Приходила санитарка Варя, мыла пол в палате, взбивала ему подушку, вытирала мокрым полотенцем лицо и руки, готовила к обеду. Она кормила его, как грудного, из соски, натянутой
Варя рассказывала Степану Степановичу больничные новости, которые касались его. Однажды сообщила, что врачи спорят между собой. Одни говорят: опухоль в голове, от нее паралич, другие — нервное потрясение всей системы из-за смерти жены.
— Нету у тебя никакой опухоли, — говорила Варя. — Они тут в чужих болезнях утонули и уже верить не верят, что бывает на свете такая любовь, из-за которой человек не только заболеть, но и сразу помереть может.
Кормила его бульоном и посмеивалась над собой:
— Двадцать восемь мне, а замуж никто не берет. Вот отойдешь от своей болезни и расскажешь, какая у тебя жена была, за что ты ее так любил. Поучусь у нее.
Варя и те врачи, которые говорили о нервном потрясении, оказались правы. Вышел он из больницы на своих ногах. Слабым, инвалидом второй группы, но на своих двоих. Через полгода приступил к работе, пошел скотником на ферму. Тогда по утрам дергалась без перерыва рука, да и нога только к обеду входила в норму, а до обеда была слабая и хромала.

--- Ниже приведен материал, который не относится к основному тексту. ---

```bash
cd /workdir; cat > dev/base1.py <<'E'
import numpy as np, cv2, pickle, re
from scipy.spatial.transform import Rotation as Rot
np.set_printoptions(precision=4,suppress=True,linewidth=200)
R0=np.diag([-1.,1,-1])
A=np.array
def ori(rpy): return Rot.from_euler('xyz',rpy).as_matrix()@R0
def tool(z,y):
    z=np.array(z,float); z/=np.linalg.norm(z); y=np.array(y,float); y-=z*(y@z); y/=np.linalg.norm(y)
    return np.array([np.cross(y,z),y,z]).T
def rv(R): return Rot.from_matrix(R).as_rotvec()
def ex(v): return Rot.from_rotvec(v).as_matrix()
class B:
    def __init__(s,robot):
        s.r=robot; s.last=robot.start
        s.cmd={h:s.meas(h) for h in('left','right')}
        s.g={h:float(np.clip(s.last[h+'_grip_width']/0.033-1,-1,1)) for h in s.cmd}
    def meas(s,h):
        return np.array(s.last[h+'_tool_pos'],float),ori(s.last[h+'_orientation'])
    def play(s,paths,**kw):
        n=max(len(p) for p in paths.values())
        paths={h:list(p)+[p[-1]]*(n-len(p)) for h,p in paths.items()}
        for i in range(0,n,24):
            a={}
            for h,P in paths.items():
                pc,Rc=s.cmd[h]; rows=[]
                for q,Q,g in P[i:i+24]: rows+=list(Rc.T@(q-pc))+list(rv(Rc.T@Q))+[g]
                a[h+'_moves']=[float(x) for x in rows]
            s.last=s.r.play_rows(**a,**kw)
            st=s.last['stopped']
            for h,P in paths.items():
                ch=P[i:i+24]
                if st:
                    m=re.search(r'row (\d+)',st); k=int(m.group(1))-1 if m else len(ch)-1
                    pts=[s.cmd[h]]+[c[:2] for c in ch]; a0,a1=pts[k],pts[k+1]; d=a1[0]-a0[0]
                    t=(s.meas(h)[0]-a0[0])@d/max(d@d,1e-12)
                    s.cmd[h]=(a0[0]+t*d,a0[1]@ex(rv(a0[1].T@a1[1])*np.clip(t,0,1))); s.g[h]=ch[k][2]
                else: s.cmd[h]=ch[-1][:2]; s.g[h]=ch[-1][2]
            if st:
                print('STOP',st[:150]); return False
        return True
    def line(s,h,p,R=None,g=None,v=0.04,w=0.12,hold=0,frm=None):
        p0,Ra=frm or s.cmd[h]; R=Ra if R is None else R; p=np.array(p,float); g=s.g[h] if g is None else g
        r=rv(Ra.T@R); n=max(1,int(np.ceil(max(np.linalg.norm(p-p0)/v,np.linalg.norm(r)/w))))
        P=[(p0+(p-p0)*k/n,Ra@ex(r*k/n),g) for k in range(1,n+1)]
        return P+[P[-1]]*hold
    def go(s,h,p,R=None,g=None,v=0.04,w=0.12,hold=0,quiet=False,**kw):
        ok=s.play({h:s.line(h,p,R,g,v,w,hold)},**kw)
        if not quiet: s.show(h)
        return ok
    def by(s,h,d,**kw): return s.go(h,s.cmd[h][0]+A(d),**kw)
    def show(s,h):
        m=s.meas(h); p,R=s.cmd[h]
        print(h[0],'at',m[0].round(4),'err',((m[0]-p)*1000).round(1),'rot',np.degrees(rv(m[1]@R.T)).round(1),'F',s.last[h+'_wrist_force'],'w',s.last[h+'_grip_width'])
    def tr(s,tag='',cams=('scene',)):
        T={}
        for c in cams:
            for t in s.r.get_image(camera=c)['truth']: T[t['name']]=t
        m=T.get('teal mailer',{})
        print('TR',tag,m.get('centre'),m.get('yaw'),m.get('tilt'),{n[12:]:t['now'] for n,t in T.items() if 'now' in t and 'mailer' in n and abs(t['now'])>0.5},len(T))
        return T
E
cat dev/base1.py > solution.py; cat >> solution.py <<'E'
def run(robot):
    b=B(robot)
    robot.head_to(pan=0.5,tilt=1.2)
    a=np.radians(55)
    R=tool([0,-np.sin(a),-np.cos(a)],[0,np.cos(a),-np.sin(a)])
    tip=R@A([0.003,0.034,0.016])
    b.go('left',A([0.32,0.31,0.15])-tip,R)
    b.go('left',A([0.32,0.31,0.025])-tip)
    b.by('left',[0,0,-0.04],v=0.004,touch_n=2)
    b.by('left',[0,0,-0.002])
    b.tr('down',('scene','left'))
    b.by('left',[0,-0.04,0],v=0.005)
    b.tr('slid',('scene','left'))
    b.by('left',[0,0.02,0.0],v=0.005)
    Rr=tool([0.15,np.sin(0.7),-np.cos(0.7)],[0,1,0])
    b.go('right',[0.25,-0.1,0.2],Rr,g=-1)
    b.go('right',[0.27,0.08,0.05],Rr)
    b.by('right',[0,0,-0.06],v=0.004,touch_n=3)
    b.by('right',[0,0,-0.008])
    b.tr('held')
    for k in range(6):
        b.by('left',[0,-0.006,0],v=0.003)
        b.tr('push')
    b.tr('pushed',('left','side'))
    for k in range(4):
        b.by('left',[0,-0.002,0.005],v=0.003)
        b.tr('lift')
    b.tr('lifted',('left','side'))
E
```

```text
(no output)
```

Он заждался в проходной завода, пока женский голос не позвал его:
— Караваев! Кто здесь Караваев?
Вскочил, затоптался на месте, не зная, куда идти, с какой стороны его зовут. Дверь пропускного бюро открылась, и женщина в белой прозрачной блузке, догадавшись, что это он Караваев, сердитым голосом сказала:
— Глухой, что ли? Идите получайте пропуск.
От ее сурового вида он и вовсе растерялся, пошел в ту дверь, из которой она выходила, и снова нарвался на окрик: «Не сюда, к окошку подходите». Еле сообразил, что «окошко» — это стеклянный барьерчик, как на почте. Подошел, увидел все ту же, в прозрачной блузке, женщину и сжался в тоскливом предчувствии, что она еще покуражится над ним, прежде чем выдаст пропуск.
— Паспорт.
Он протянул паспорт не сразу, рука стала дергаться, бумажник шлепнулся к ногам. Женщина поднялась со своего стула, когда он нагнулся за бумажником.
— Что там с вами опять? Куда вы исчезли?
Он выпрямился, вновь объявился перед ней, левой рукой достал из бумажника паспорт, просунул в узкую щель между стеклом и полированным прилавком.
— По какому делу направляетесь в сборочный цех?
Он не знал другого ответа и ответил, как оно есть:
— По личному.
— Какими стали умными. — Женщина обернулась к столу, за которым сидела молоденькая девчонка и, не поднимая головы, что-то писала. Видно, эта, в прозрачной кофте, всем уже тут в душе навязла, потому что молоденькая сделала вид, что не слышит ее. — На завод, где всякого и так возьмут, и то норовят с черного хода. — Женщина не унималась, полистала паспорт, посмотрела на Степана Степановича: дескать, вижу тебя насквозь, сивый мерин, и ты из колхоза тягу даешь. Потом стала выписывать пропуск.